I’m a pretty girl, no doubt, but I’m not pretty ENOUGH. If you don’t live in girl world, you might not know what that means. You might say, “Pretty enough? If you have blond hair and big boobs you’re pretty enough. Stop making things so complicated, woman!” To which I say, be quiet, you sexist pig, and let me talk. Then I would say here, listen to this:
WHAT IT MEANS TO NOT BE PRETTY ENOUGH, EXPLAINED BY THE ONE AND ONLY LELE PONS
When you’re a girl, you are constantly surrounded by other girls, and are therefore going to notice all the pretty features they have that you just do not have. Boys don’t compare themselves to other boys, because that isn’t how they’re wired. As I’ve said before, boys are programmed to battle out any competition with their fists and aren’t so in their heads about it all. A boy sees another boy with nicer hair or, like, bigger muscles (in the gym, let’s say), and all he thinks is I could beat him up if I wanted to, then moves on. Any emotions or feelings of inferiority are neatly and conveniently suppressed.
Girls are different. We see a girl who has something we think is prettier or better than what we have and instantly interpret that information as evidence that we are lacking in the value department. Writing it out makes me realize how ridiculous it actually is: my smile is less pretty than that girl’s, therefore I am less valuable as a human or less desirable as a girlfriend. It’s not logical. But anyway, even if you’re nice-looking, there are all these girls around you who are going to be prettier, at least in your own opinion,
and you’ll compare yourself to them over and over and realize your beauty is dwarfed by their beauty.
I think this is what it’s like to be a girl, but maybe it’s just what it means to be Lele.
For me, not being pretty enough means that my hair is lovely and my breasts are big and my lips are plump and pouty, but my nose doesn’t match my face and my skin is on a mission to ruin my life. And, in case you didn’t know, nose and skin are pretty bad items on your face to have off point. For example, if your ears are your biggest problem, then you’re in good shape. A bad chin can be easily overcome as well—plenty of girls with butt chins are still perfectly gorgeous. It’s the midface features that really matter, and the very middlest feature that matters most, which is the nose. I came up with that theory this very second and I think it really holds up.
In addition, your skin is the backdrop of your whole face, and if it isn’t smooth and clear and silky how is the rest supposed to look good?! Think of a beautiful painting . . . if the canvas is all bumpy and red, the beauty of that painting is canceled out. My goodness, in this analogy my face is practically a Picasso. A Picasso with braces. Yikes.

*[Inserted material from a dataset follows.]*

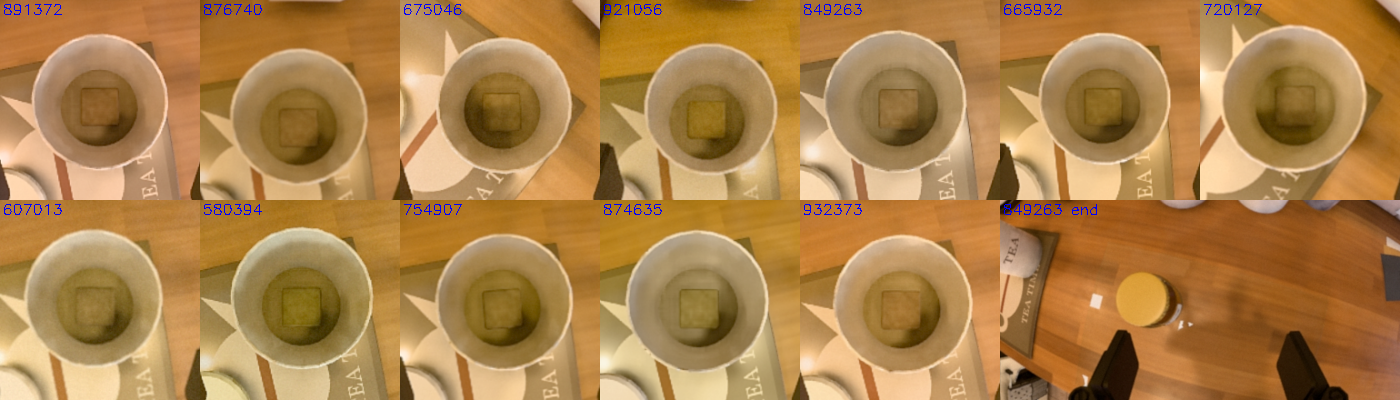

My insecurities have been with me for a long time (whoa, getting kinda real right now!). I was a mega-confident kid up until I turned twelve and went to summer camp, which is where I was when my body decided to stop metabolizing calories at the speed of lightning. I kept on my steady “no parents, no rules” diet of 3 Musketeers, Red Vines, and Sprite, not realizing that now food came with consequences. I gained about twenty-five pounds that summer and have never quite recovered from the image I saw in the mirror upon returning home. I exercised, I got taller, and was back to my thin self, but it was too late: the hormones had kicked in and I was anchored in a state of constantly feeling just a little bit bad about myself. (Welcome to girl world, sigh.)
• • •
Anyway, on Tuesday after classes, I finally meet up with some friends from my old school. Lucy, Arianna, and Mara. They’ve all been so busy lately, and their stupid school is on the other side of town and after school I’m just too lazy to travel the distance.